TRANS WORLD AIRLINES, INC., Plaintiff,
v.
INDEPENDENT FEDERATION OF FLIGHT ATTENDANTS, Defendants.



The opinion of the court was delivered by: LEVAL

OPINION AND ORDER

PIERRE N. LEVAL, U.S.D.J.

 Plaintiff Trans World Airlines, Inc. ("TWA") and defendant Independent Federation of Flight Attendants ("IFFA") each move for summary judgment on claim I of the complaint. That claim alleges that IFFA violated its obligations under the Railway Labor Act, 45 U.S.C. § 151 et seq., to "exert every reasonable effort . . . to settle all disputes . . .", 45 U.S.C. § 152 First, by failing to agree to submit to the Flight Attendant System Board of Adjustment, with Arthur Stark as Neutral Referee, a question concerning the rights of TWA and flight attendants.

 Although the parties dispute the legal consequences of the relevant facts, they do not dispute the facts themselves.
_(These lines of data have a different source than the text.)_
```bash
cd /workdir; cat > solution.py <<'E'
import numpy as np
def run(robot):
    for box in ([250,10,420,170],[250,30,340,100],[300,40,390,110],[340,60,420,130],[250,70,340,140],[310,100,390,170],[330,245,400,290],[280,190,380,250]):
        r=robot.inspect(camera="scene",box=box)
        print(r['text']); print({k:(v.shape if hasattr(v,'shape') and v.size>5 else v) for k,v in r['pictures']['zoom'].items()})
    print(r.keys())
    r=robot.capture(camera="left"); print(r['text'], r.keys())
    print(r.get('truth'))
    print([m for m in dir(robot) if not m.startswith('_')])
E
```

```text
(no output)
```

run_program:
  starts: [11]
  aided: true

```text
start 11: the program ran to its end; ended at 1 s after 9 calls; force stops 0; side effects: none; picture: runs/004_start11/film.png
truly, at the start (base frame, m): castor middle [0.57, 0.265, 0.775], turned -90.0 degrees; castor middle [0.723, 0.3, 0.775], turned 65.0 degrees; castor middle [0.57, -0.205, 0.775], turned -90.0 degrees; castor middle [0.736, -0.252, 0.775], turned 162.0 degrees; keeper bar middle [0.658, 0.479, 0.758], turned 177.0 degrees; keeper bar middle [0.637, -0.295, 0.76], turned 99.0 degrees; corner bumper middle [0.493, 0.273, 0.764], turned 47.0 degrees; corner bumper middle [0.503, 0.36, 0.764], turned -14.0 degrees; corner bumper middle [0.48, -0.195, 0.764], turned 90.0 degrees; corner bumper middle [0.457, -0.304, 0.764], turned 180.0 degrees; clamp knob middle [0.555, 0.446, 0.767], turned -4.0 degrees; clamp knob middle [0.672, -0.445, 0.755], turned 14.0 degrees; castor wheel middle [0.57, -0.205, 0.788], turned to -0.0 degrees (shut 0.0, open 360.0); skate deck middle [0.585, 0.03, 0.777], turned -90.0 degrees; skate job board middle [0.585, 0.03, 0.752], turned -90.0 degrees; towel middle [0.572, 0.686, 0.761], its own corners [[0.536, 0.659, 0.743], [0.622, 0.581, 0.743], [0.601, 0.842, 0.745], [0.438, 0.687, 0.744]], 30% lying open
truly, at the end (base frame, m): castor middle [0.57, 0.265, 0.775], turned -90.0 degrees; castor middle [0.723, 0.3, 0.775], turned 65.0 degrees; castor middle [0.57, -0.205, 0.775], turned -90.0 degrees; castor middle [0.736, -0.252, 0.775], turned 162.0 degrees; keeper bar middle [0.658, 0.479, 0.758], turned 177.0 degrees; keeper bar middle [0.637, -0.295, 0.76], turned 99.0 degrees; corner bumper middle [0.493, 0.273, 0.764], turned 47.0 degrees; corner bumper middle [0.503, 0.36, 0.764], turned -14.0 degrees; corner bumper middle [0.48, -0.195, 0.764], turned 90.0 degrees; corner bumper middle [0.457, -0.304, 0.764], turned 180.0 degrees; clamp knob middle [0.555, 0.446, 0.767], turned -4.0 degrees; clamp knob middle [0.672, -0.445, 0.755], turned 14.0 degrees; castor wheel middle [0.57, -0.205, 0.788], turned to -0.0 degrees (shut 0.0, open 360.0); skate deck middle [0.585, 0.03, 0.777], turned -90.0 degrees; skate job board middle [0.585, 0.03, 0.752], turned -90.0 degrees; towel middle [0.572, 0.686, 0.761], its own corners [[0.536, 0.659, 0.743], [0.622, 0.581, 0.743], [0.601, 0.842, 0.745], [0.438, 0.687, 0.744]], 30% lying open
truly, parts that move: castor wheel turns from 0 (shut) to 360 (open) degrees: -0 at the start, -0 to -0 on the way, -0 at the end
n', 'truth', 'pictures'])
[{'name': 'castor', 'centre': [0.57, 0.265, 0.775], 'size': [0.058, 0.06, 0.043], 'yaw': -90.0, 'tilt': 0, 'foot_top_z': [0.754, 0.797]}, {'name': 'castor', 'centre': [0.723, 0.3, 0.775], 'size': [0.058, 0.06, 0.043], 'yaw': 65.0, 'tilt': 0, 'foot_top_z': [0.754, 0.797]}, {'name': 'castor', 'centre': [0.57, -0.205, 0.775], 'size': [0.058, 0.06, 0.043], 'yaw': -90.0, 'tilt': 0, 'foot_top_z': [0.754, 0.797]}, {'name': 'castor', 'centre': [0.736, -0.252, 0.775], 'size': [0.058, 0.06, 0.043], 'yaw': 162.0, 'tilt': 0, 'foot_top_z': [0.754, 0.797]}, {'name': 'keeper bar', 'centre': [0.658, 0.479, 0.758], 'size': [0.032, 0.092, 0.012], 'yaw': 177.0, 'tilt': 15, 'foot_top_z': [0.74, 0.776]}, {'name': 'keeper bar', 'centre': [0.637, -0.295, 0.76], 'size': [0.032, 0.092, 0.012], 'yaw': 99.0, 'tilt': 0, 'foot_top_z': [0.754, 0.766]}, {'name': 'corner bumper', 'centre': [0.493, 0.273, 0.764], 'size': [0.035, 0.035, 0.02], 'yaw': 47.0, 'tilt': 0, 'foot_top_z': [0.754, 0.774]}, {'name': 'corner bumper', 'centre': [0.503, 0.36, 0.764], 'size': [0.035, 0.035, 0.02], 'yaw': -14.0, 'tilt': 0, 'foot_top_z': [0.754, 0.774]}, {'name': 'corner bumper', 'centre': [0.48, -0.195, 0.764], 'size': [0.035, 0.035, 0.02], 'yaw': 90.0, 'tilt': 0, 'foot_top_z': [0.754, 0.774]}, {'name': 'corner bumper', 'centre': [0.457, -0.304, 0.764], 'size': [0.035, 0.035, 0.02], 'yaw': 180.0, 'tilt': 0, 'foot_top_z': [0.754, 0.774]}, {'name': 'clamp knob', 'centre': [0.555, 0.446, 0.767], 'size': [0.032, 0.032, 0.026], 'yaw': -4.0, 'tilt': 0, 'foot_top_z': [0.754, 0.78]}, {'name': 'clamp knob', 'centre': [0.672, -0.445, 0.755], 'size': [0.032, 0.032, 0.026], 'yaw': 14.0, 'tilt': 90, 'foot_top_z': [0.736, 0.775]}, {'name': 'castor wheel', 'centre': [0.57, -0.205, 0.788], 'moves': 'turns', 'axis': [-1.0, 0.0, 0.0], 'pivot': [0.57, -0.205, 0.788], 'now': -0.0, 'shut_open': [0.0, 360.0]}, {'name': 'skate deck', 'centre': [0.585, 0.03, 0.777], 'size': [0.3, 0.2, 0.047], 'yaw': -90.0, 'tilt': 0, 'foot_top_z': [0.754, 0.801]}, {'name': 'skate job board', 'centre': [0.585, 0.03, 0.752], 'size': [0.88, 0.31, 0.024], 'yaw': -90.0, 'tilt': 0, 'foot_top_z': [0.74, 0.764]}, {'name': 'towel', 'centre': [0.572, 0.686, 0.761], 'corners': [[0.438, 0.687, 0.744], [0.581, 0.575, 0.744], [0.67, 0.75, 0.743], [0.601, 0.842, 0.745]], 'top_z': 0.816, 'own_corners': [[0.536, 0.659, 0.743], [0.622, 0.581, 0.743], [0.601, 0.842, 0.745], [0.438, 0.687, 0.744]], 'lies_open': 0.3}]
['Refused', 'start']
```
On October 11, 1978, TWA and IFFA entered into a collective bargaining agreement covering rates of pay, rules, and working conditions for TWA's flight attendants. That agreement is subject to the Railway Labor Act. Although the agreement expired by its terms on August 1, 1981, the rates of pay, rules, working conditions, and all other terms and conditions of employment established by the contract, remain in full force and effect.

 Article 6-A(S) of the agreement provides that "[a]n employee shall not be required to remain on duty for more than fifteen (15) consecutive hours." That provision has been a part of each labor agreement between TWA and the representative of its flight attendants since 1967.

 On June 14, 1971, TWA refused to release a flight crew from duty prior to the commencement of a flight segment during the course of which the crew would have exceeded the fifteen hour limit. Flight attendant Shirley Cardinal filed a grievance which was processed through the various grievance procedures created by the contract then in force. The grievance was finally submitted for final resolution by the Flight Attendant System Board of Adjustment, with Arthur Stark as Neutral Referee.

 In that arbitration, TWA argued that it was not required to release flight attendants from duty until they actually exceeded fifteen consecutive hours. Thus TWA reasoned that it could insist that flight attendants serve on a flight leg if at the start of the leg the attendants had not yet completed fifteen hours on duty.

 On February 13, 1973, the System Board ruled in favor of Ms. Cardinal and against TWA. The Board's order provided:

 1. The Company violated Article [6-A(S)] by refusing to grant relief to the cabin crew of Flight 135 on June 14, 1971.

 2. The Company shall henceforth comply with the Board's interpretation of Article [6-A(S)] with respect to situations involving anticipatory breaches, as set forth in the attached Opinion.

 3. The Claimants shall be paid for one hour and 42 minutes at their incentive rates applicable as of June 14, 1971.

 The opinion referred to in the second paragraph of the order was signed only by Arthur Stark, the neutral member of the panel. In that opinion, Mr. Stark concluded:

 [The contract] is quite clear in its declaration that an employee "shall not be required to remain on duty for more than fifteen (15) consecutive hours." It does not specify when that requirement may be invoked; nor is there an exception which exempts situations of anticipatory breach. With a broad declaration such as this it was incumbent on Managgement to obtain a qualification if one was desired, in my judgment. But the clause is unqualified and there is no clarifying letter of agreement. Since the question at issue was not specifically discussed at the negotiations it cannot fairly be held that there was a meeting of minds on the exemption, although [TWA's negotiator] may well have understood that to be the case.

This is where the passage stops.